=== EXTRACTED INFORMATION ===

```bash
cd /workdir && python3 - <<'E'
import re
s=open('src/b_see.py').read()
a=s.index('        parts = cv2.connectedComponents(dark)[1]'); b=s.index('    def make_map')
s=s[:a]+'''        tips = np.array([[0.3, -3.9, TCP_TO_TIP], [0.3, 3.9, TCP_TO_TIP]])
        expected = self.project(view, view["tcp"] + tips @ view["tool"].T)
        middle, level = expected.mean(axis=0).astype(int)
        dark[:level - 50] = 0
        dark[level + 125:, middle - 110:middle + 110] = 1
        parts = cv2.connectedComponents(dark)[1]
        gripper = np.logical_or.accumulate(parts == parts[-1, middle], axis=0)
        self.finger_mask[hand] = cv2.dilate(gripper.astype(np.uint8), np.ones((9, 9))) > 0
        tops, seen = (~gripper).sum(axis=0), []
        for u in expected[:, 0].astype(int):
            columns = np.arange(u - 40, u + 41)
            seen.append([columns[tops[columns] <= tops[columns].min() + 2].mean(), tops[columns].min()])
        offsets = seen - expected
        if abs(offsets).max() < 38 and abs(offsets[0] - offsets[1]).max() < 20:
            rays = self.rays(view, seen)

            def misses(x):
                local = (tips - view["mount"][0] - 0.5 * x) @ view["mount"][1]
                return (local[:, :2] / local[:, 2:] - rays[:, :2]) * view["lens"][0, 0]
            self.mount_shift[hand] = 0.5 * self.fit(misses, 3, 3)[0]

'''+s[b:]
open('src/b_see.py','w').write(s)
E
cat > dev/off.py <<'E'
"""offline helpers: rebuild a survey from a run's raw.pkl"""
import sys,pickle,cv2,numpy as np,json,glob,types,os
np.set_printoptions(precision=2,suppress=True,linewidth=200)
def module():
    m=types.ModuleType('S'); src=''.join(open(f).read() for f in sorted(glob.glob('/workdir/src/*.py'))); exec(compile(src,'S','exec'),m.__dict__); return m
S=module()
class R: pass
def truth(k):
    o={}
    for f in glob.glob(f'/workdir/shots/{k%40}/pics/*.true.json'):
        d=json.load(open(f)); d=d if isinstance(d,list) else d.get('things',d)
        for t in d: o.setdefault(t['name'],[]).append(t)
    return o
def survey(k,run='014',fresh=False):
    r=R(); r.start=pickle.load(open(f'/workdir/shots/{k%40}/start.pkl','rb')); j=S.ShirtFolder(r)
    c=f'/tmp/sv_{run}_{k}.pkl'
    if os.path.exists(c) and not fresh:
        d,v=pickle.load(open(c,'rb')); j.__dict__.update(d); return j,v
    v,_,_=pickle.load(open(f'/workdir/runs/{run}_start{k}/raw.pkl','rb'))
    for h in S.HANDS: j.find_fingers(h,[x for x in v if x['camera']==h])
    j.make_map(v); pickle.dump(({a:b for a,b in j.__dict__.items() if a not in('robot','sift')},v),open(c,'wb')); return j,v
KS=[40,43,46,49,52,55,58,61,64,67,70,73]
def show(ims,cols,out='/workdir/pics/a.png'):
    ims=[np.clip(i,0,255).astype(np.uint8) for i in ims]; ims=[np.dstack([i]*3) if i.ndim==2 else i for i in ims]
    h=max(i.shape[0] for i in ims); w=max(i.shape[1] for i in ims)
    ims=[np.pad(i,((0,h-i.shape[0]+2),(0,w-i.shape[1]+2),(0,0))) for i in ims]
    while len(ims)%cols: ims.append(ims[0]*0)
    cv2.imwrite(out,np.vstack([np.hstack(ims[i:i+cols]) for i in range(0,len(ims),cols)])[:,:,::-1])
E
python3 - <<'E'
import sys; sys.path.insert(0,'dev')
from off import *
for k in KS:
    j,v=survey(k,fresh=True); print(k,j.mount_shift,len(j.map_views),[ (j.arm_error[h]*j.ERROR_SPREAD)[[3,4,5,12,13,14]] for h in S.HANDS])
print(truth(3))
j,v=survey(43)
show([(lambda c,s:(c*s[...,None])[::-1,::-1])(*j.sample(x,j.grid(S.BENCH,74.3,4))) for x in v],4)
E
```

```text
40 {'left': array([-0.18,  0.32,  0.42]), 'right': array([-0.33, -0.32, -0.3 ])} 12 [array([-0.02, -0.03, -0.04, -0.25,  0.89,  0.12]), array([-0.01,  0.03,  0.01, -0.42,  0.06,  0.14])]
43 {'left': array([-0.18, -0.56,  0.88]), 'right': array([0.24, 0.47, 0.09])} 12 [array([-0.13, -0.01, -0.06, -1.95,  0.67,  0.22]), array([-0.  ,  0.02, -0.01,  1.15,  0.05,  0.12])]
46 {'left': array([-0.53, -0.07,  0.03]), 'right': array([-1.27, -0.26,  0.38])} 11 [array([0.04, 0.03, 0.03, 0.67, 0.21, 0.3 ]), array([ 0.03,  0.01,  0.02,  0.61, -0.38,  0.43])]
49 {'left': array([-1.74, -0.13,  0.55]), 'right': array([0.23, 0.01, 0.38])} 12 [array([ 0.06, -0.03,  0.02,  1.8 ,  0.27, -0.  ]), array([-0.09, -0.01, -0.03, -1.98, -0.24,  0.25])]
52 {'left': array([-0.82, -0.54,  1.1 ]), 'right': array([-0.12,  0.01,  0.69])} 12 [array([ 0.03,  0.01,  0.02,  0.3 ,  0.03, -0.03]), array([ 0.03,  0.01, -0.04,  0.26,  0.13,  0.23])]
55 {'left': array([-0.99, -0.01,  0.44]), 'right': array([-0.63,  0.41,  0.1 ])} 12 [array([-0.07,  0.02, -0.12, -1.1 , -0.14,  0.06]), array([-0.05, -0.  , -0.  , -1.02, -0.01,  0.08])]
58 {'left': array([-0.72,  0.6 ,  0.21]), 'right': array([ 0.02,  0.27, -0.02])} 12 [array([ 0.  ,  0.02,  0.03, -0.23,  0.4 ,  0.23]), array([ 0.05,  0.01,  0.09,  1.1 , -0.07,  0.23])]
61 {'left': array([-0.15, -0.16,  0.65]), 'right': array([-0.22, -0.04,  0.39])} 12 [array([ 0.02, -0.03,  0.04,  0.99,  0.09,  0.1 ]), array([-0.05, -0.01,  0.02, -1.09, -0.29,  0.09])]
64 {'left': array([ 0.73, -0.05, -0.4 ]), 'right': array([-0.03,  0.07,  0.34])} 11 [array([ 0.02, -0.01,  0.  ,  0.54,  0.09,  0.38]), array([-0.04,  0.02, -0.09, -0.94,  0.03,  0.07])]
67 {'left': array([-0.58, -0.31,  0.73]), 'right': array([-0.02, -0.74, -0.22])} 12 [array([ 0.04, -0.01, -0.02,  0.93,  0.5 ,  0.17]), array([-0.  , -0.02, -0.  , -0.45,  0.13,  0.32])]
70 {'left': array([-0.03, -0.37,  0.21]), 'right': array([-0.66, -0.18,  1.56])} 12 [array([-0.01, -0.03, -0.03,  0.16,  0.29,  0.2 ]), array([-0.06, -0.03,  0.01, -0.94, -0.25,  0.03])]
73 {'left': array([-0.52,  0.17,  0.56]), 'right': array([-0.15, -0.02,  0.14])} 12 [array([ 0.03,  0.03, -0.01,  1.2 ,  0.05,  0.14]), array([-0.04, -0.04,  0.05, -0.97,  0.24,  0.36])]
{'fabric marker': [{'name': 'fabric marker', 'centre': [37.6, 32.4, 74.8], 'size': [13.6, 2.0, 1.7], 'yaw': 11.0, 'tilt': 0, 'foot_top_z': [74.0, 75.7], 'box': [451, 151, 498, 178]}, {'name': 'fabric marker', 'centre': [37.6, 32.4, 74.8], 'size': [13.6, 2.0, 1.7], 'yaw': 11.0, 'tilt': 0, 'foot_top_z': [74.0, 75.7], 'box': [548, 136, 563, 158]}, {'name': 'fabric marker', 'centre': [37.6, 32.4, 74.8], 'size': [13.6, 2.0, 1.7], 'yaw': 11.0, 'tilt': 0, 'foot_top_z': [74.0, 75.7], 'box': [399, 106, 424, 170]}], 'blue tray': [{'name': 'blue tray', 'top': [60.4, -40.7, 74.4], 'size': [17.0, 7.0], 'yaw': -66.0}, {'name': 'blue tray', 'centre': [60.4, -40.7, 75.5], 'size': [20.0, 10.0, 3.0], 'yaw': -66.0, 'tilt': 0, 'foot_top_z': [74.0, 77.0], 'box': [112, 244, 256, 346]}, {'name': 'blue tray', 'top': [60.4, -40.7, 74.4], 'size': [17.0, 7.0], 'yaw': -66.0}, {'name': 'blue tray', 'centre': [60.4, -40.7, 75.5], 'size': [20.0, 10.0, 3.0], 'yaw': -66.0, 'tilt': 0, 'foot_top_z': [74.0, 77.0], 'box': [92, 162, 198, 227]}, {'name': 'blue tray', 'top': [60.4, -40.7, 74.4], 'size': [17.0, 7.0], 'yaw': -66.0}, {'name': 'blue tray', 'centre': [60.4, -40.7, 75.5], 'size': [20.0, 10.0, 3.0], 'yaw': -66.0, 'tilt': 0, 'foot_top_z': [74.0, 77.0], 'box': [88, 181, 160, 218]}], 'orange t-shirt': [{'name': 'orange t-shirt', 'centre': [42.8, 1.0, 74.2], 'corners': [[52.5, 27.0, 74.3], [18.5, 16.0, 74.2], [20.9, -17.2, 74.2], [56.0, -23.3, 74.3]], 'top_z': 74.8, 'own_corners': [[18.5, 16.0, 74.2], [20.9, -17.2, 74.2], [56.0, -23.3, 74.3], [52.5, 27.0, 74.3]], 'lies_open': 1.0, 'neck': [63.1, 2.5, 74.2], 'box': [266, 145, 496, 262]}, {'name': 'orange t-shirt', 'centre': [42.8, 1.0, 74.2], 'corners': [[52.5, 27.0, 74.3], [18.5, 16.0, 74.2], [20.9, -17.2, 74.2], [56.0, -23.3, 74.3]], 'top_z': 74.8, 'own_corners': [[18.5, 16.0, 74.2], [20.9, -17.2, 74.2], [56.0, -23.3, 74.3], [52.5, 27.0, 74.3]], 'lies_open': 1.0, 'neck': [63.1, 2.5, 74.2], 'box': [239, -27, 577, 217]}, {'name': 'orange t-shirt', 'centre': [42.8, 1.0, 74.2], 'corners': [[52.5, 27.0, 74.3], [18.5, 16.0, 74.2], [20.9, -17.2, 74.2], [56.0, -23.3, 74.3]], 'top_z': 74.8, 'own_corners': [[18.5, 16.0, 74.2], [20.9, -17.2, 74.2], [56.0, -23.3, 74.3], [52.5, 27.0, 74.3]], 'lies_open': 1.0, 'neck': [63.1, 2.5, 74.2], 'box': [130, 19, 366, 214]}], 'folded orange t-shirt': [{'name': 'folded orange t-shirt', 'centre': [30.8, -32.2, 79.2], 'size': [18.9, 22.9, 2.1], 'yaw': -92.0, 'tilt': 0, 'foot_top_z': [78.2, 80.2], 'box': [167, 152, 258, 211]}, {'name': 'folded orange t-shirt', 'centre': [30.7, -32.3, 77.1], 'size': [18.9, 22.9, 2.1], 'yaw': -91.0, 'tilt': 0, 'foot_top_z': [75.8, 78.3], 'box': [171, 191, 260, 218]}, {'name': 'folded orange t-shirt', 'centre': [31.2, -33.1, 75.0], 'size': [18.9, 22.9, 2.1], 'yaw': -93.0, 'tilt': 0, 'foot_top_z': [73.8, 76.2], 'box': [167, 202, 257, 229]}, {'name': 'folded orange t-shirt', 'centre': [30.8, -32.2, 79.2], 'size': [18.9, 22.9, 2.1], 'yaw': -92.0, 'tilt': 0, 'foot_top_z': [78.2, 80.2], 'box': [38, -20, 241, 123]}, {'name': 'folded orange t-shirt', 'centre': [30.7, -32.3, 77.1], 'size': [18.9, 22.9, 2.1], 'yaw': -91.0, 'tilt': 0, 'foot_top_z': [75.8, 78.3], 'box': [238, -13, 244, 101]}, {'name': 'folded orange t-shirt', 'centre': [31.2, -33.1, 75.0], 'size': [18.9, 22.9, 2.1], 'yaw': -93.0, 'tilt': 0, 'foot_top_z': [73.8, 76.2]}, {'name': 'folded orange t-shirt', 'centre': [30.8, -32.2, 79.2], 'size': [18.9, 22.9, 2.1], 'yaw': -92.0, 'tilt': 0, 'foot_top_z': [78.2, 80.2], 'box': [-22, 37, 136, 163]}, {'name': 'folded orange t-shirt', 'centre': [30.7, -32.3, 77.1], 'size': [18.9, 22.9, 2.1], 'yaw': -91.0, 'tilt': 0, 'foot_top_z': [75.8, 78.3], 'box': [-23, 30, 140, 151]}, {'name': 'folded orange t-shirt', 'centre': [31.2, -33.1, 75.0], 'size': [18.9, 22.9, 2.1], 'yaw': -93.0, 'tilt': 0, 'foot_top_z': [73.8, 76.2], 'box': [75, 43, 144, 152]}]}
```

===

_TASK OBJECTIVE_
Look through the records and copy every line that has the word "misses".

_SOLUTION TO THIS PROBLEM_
            def misses(x):
            self.mount_shift[hand] = 0.5 * self.fit(misses, 3, 3)[0]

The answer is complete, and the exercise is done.